É relevante perceber que, embora estivessem mais diretamente sob as luzes das lanternas da vigilância, as forças repressivas não conseguiram eliminá-las das cidades gaúchas. Pelos teatros, pelos cinemas, pelas ruas, nos carnavais elas eram como pirilampos: acendiam a luz e apagavam e acendiam. 

Uma ruiva de arrasar quarteirão: Padre Ozy Fogaça

Vestir-se de mulher era um problema desde longa data. Os arquivos do Ministério da Justiça também citam, en passant, a folclórica figura de padre José Ozy Alves Fogaça (1929-1996), nascido em São Jerônimo/RS.  Ozy atuava em Pelotas, onde, certa feita, foi para o folguedo carnavalesco em indumentária feminina. Conforme dado recolhido pelos censores da revista Isto É, matéria sobre a imprensa gay, edição de 28/12/1977: “[…] o padre e vereador Ozy Fogaça que, em Pelotas/RS, ‘entrou no bloco. Vestiu-se de ruiva e foi excomungado.” A história do religioso virou lenda. Comentava-se que ele fora banido da Igreja por desfilar, em saias, no bloco Bafo de Onça. 
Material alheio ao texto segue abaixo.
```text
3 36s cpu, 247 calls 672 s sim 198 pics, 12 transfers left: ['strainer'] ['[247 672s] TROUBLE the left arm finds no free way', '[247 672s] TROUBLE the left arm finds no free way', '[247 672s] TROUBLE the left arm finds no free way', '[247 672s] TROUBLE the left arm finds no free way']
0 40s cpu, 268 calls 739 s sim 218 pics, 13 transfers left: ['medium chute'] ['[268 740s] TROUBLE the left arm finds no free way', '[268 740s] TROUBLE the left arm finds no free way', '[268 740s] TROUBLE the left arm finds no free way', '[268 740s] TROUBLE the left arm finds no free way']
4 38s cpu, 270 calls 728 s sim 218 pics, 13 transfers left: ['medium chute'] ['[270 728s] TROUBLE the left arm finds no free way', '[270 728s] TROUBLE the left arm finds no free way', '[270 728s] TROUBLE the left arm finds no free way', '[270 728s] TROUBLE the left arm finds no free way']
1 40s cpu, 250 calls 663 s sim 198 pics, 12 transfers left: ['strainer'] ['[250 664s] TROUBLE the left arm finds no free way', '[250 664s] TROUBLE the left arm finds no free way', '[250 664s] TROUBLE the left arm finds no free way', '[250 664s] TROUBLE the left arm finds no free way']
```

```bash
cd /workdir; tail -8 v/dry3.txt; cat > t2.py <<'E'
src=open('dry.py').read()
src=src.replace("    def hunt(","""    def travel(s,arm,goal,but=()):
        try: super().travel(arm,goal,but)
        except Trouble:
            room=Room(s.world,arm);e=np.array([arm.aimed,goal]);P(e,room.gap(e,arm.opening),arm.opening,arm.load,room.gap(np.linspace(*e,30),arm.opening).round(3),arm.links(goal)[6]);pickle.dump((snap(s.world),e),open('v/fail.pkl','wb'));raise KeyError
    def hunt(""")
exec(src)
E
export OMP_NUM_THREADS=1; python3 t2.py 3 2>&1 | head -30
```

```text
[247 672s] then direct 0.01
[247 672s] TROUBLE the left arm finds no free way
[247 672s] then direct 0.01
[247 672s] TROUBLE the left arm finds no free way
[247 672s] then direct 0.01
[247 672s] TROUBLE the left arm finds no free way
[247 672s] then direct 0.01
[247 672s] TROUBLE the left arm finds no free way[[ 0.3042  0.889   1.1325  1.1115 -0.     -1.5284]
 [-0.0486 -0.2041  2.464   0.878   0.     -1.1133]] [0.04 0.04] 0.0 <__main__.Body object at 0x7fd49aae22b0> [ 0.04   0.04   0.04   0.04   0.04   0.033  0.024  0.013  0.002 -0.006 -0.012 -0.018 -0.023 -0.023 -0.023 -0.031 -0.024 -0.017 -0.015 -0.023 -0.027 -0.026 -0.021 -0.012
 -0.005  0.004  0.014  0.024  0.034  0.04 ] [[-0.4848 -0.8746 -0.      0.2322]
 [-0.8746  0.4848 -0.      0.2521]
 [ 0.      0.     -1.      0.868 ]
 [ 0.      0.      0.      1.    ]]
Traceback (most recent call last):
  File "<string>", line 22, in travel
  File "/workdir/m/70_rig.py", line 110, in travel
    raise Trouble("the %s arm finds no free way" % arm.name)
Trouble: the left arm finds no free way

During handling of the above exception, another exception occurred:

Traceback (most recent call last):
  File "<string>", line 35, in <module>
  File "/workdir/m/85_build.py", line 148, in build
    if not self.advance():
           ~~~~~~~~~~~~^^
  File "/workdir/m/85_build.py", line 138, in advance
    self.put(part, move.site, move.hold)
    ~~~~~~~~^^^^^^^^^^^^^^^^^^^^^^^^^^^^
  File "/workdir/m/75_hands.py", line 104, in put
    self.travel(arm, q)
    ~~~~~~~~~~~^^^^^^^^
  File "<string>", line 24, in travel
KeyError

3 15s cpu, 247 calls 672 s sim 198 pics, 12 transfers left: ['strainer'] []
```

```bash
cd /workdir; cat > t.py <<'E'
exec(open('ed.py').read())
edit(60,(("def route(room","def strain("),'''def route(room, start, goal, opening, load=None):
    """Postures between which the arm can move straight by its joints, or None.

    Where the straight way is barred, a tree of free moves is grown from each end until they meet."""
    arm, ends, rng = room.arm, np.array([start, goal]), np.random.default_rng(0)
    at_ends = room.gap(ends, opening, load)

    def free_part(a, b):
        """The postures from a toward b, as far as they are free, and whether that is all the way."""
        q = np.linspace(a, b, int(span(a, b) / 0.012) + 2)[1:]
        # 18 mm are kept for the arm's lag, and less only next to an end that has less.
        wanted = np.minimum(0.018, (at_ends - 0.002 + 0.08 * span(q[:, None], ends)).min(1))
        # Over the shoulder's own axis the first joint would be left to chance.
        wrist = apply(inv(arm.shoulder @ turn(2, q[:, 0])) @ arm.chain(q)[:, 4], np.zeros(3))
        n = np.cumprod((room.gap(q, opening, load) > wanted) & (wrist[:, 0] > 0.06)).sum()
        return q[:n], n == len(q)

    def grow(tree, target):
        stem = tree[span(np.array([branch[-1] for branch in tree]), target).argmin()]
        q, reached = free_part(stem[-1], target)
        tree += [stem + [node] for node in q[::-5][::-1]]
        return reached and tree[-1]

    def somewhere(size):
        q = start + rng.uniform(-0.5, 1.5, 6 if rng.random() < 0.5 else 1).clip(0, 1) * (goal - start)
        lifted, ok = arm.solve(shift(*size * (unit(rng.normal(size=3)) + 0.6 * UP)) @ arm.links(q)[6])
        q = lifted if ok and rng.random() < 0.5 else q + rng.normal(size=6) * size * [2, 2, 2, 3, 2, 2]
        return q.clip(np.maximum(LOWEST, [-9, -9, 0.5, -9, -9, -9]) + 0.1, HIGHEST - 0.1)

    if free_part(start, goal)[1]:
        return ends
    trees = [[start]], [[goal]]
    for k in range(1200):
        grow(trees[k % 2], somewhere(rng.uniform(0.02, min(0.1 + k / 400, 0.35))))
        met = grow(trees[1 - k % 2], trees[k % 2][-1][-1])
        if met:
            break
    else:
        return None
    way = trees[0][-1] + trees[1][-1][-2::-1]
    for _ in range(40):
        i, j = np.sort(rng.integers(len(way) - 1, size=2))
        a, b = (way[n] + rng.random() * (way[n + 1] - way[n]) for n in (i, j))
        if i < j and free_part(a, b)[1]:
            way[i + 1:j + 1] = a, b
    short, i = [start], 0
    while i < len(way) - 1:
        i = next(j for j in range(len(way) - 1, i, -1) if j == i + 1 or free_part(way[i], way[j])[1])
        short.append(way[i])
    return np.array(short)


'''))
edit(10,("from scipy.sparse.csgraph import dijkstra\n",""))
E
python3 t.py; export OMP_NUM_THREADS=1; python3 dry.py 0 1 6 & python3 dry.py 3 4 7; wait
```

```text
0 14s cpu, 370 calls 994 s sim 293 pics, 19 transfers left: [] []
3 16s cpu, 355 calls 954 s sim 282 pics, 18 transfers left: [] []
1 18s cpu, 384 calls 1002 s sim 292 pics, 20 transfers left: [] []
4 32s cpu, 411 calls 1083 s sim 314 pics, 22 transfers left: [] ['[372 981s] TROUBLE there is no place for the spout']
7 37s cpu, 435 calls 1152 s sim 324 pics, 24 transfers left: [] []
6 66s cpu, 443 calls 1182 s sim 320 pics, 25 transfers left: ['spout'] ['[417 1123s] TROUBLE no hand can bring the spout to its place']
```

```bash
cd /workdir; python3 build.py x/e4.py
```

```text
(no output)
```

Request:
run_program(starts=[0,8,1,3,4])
    Coojornal, março de 1977. p. 10.

O alternativo CooJornal, edição de março de 1977, em Porto Alegre, definiu melhor os contornos na matéria O burlesco e ambicioso padre Ozy: “Em primeiro lugar, o padre Ozy, ordenado em 1954, não é apenas um padre com um comportamento, digamos, exótico. Advogado, vereador pela Arena, sócio honorário da umbanda, atleta de um time de futebol da cidade, registrado jornalista […].” Em segundo, parece que a questão da excomunhão tinha mais a ver com denúncias de uso indevido de dinheiro da igreja. Enquanto aguardava julgamento, Ozy andava pela cidade em uma Brasília vermelha, era visto bebendo e, conforme o CooJoornal, também ficara famoso ao comentar: “Uma vez desencaminhei um homem casado e ele estava muito preocupado com o que dizer em casa […]. Eu lhe respondi para ter calma e dizer à mulher que estivera em boa companhia, comigo.” 

Um religioso em vestido, sacolejando pelo carnaval, parece realmente exótico. Mas não foi a única coisa heteróclita naquele período da Ditadura. Até a próxima semana.



Fontes: Clube do Comércio Pelotas: Informação 232/15/APA/75; Bossa em Travesti: Diário de Notícias, Porto Alegre, 23/03/1966. Coojornal, edição de março de 1977; JUIZ aprova o veto da censura ao travesti. Diário de Notícias. Porto Alegre, 06/04/1966; Ozy Fogaça: Informação 24/78/DSI/MJ; Diário de Notícias, Porto Alegre, 18/10/1966; Entrevista com Dirnei Messias em 11/12/2023.


Jandiro Adriano Koch, ou Jan, nasceu e vive em Estrela, RS. Graduou-se em História pela UNIVATES e fez especialização em Gênero e Sexualidade. Com cinco livros lançados, dedica-se a estudar e mostrar vivências LGBTQI+, especialmente em sua região, o Vale do Taquari. O gaúcho era gay? Mas bah! é seu último título, lançado em 2023.